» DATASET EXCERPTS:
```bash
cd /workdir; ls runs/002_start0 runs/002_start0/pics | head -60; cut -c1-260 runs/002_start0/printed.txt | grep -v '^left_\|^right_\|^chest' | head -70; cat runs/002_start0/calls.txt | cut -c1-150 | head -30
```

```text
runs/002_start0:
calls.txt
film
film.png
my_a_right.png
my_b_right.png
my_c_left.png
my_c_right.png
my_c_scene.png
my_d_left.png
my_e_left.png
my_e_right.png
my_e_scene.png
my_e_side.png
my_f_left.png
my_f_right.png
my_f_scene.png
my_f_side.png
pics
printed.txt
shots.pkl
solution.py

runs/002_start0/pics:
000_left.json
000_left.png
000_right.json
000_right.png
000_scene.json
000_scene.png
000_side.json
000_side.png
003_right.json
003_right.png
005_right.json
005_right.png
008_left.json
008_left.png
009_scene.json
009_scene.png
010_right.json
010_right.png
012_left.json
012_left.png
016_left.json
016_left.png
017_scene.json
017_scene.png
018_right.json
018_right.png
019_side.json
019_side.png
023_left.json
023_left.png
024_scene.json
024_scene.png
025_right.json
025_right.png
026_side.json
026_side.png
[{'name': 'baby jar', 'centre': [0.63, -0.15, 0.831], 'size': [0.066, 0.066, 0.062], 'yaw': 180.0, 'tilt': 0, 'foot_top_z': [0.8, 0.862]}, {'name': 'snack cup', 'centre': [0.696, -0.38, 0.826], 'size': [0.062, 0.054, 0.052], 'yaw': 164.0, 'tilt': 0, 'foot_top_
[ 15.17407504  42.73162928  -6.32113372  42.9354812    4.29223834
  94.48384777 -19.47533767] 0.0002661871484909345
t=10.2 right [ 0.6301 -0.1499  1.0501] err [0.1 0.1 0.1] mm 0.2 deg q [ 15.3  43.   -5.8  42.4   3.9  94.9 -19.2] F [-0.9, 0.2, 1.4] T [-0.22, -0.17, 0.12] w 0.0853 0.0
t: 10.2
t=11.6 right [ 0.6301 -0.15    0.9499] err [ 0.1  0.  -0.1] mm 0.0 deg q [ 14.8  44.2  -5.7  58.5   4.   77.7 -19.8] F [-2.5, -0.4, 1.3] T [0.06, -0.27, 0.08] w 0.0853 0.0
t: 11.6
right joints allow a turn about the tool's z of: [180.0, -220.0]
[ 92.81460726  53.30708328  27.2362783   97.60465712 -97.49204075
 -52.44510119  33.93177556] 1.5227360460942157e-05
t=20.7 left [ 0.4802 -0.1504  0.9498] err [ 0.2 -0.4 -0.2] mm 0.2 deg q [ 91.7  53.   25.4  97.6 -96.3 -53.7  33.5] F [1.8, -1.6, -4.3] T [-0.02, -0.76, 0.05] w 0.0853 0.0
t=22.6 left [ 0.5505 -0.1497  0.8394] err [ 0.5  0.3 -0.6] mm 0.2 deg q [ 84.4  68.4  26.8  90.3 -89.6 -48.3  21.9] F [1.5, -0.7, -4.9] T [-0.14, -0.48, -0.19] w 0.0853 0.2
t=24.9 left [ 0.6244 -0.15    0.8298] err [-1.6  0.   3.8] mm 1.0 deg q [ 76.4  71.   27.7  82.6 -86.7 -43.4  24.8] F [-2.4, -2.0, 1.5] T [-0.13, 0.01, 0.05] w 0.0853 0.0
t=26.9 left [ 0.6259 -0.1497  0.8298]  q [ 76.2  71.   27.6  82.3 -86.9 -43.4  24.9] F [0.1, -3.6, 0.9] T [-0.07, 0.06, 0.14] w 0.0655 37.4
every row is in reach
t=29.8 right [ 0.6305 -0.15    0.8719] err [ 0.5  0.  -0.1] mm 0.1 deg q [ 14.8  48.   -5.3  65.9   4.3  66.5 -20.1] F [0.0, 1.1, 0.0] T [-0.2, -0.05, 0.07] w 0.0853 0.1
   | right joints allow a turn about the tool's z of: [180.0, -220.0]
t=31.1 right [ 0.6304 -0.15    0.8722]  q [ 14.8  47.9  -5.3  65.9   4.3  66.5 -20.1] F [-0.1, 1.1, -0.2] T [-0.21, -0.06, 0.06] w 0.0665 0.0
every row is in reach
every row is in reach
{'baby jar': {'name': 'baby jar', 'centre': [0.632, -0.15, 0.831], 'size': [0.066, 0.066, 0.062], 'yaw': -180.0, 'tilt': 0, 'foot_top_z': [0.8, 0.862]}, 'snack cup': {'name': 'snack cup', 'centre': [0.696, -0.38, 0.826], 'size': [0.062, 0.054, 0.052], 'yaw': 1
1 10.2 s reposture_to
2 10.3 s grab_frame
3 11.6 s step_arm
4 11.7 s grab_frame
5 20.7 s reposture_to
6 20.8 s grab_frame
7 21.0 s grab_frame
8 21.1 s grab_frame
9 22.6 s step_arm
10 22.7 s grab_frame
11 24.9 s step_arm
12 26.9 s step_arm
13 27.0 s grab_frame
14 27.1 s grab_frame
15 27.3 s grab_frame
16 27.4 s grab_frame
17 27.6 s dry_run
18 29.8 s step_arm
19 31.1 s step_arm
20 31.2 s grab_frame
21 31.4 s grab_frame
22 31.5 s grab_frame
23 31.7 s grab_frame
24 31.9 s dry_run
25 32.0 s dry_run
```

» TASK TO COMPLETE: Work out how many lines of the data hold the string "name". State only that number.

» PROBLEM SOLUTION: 2